Do ponto de vista militar, como julga o sistema de defesa utilizado pelas forças iraquianas nessa guerra?

Seguimos com muita atenção essa guerra desde Março até Maio de 2003. Porquê é que o Iraque não resistiu? Mistério. Porquê é que não explodiu as pontes para retardar o avanço das forças norte-americanas? Porquê é quê não explodiram os depósitos de munições, os aeroportos, antes que caíssem nas mãos dos invasores? Tudo isso é um grande mistério. Sem dúvidas, houve chefes que traíram o próprio Saddam.

Todos os países fecharam as suas embaixadas no Iraque na véspera da guerra salvo vocês. Até quando ficaram em Bagdad?

A nossa Embaixada foi a última que ficou em Bagdad. Bom junto com a do Vaticano. Até os russos foram embora. Só depois da entrada das forças norte-americanas na capital do Iraque demos a ordem de sair de Bagdad. Não lhe podíamos pedir às cinco pessoas que estavam na nossa Embaixada que defendessem os locais contra dois exércitos. Os nossos diplomatas obtiveram salvo-condutos e conseguiram sair de Iraque sem problema. Os documentos foram entregue por uma organização internacional, não pelos norte-americanos.

Como vê a evolução da situação no Iraque?

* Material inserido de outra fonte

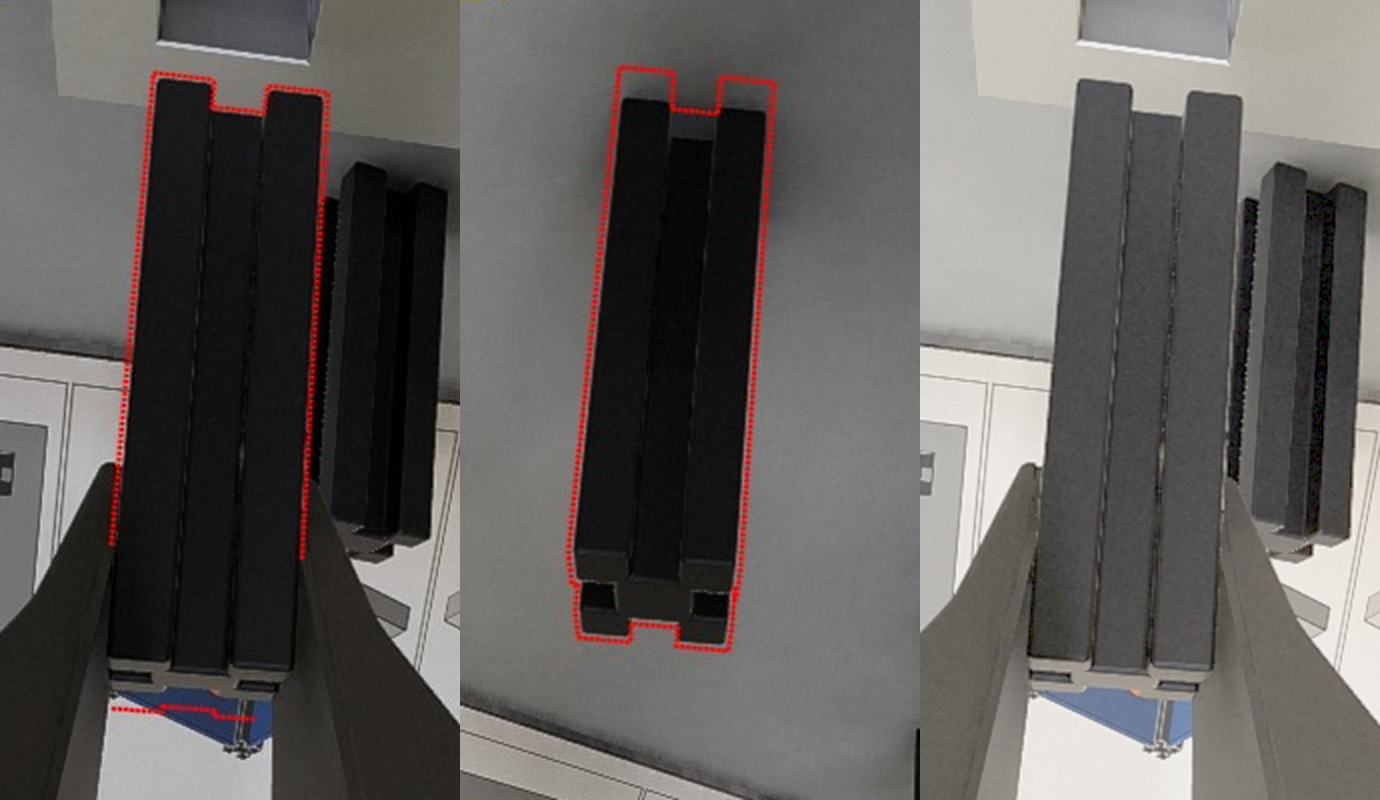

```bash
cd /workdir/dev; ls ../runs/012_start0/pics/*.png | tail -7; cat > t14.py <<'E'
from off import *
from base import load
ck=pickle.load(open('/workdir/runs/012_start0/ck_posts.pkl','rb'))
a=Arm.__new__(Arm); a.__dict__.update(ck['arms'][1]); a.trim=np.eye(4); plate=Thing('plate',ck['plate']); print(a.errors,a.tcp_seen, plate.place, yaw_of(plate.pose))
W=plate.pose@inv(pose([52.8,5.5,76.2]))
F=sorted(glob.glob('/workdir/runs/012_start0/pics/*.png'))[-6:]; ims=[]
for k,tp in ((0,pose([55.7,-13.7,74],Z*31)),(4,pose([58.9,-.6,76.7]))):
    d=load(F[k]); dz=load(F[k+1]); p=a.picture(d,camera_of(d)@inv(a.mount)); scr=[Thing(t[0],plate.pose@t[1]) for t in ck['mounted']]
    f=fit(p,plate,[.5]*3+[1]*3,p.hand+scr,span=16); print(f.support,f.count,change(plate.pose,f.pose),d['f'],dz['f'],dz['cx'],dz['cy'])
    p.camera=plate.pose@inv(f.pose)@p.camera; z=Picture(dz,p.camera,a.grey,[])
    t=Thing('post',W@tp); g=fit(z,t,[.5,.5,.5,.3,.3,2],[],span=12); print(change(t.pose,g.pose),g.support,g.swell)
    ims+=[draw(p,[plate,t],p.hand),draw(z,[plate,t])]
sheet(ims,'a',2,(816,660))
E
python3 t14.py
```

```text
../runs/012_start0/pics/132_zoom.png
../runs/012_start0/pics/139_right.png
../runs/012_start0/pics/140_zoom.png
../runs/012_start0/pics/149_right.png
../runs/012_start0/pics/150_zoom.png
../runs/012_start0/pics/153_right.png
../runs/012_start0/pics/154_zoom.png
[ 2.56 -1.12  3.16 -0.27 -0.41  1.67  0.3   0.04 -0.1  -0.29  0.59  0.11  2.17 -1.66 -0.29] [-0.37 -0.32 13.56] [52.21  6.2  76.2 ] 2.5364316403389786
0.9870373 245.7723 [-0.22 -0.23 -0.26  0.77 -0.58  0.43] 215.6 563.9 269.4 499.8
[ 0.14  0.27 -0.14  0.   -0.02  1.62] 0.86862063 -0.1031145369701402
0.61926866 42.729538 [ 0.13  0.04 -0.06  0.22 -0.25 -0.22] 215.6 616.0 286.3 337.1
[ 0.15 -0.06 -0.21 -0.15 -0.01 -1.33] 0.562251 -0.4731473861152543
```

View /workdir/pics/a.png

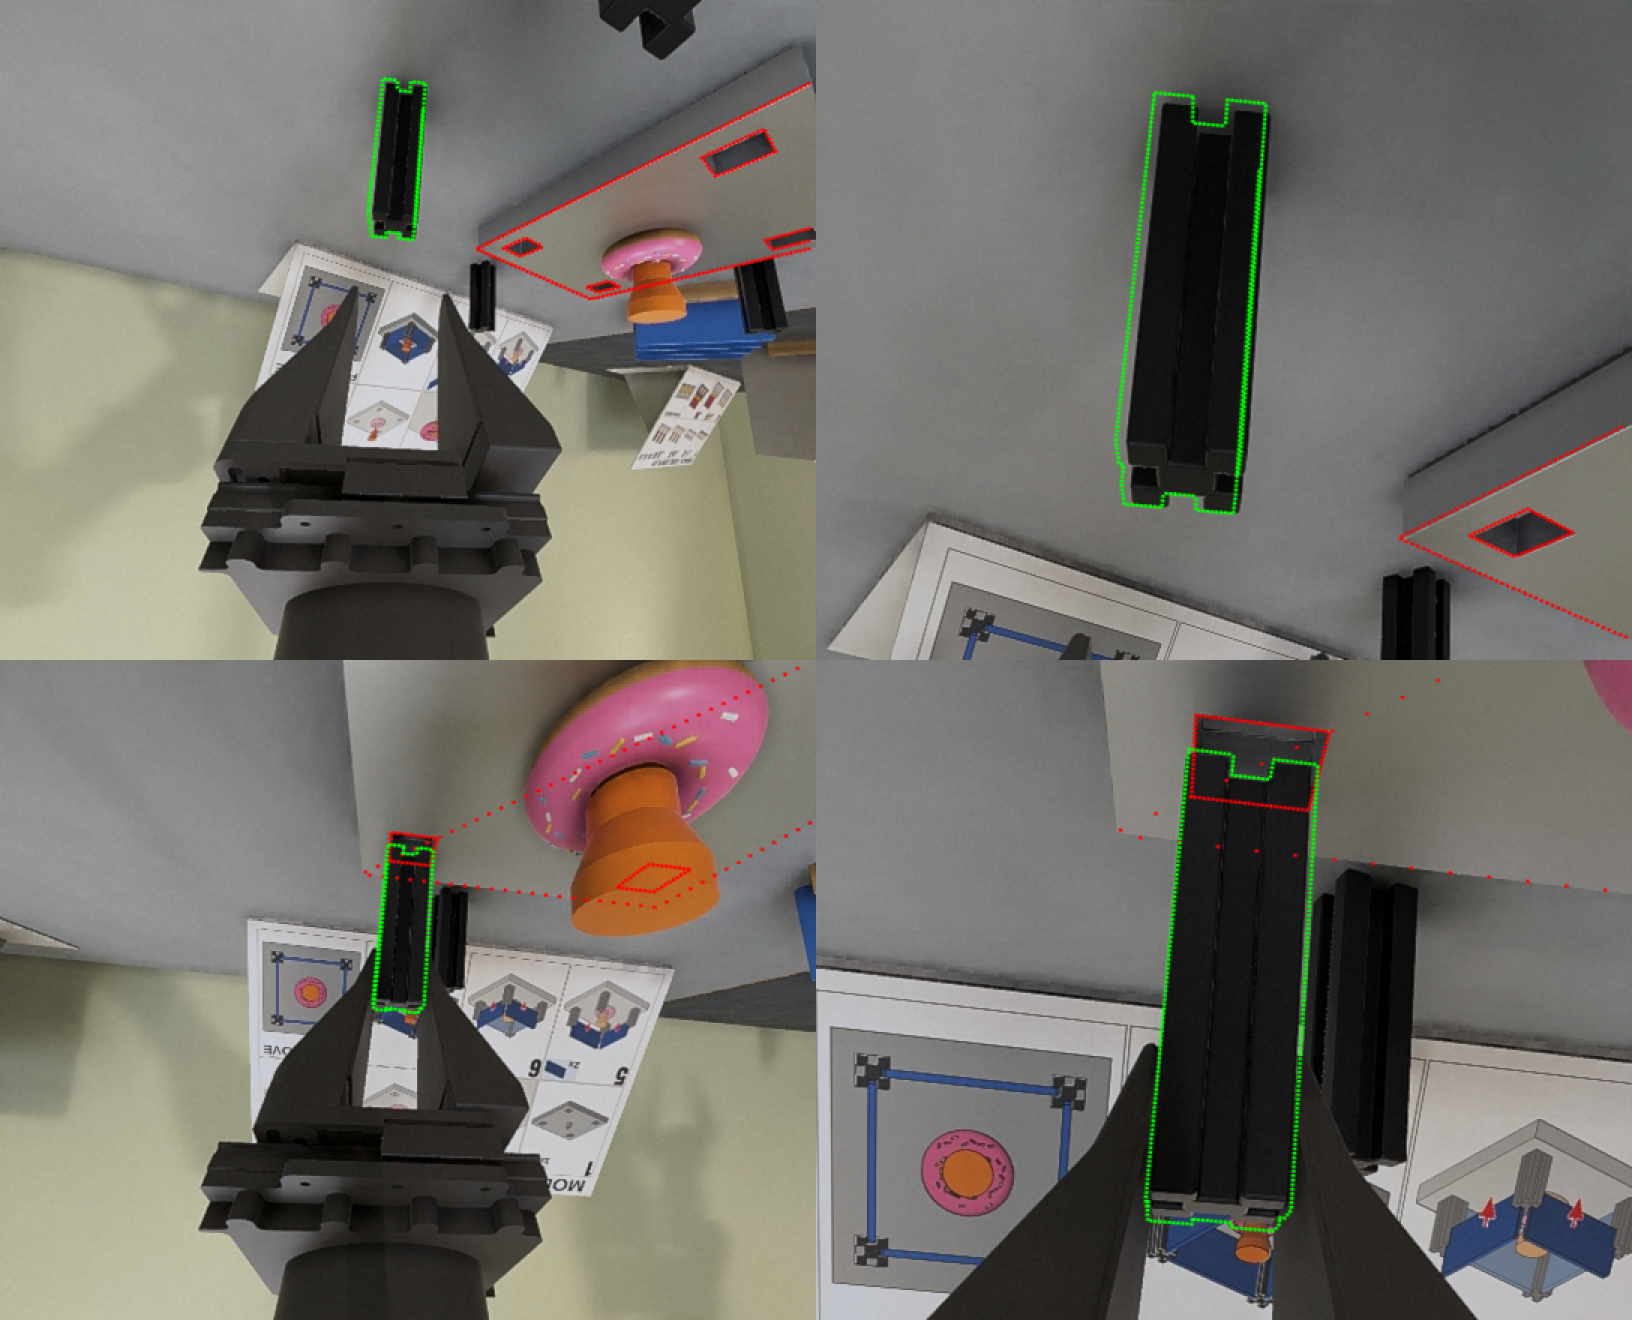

Ao meu entender, a resistência popular vai continuar a se intensificar, enquanto não cessar a ocupação do Iraque. Aquilo vai ser um inferno, e continuará a sê-lo. Por isso, o primeiro objectivo deve ser o transpasse imediato do controlo real às Nações Unidas, e o começo do processo de recuperação da soberania do Iraque e o estabelecimento de um governo legítimo, fruto da decisão do povo iraquiano. Mas de uma decisão autêntica, legítima, e não de eleições realizadas em plena ocupação militar neo-colonial. Deve também cessar logo a partilha escandalosa das riquezas do Iraque.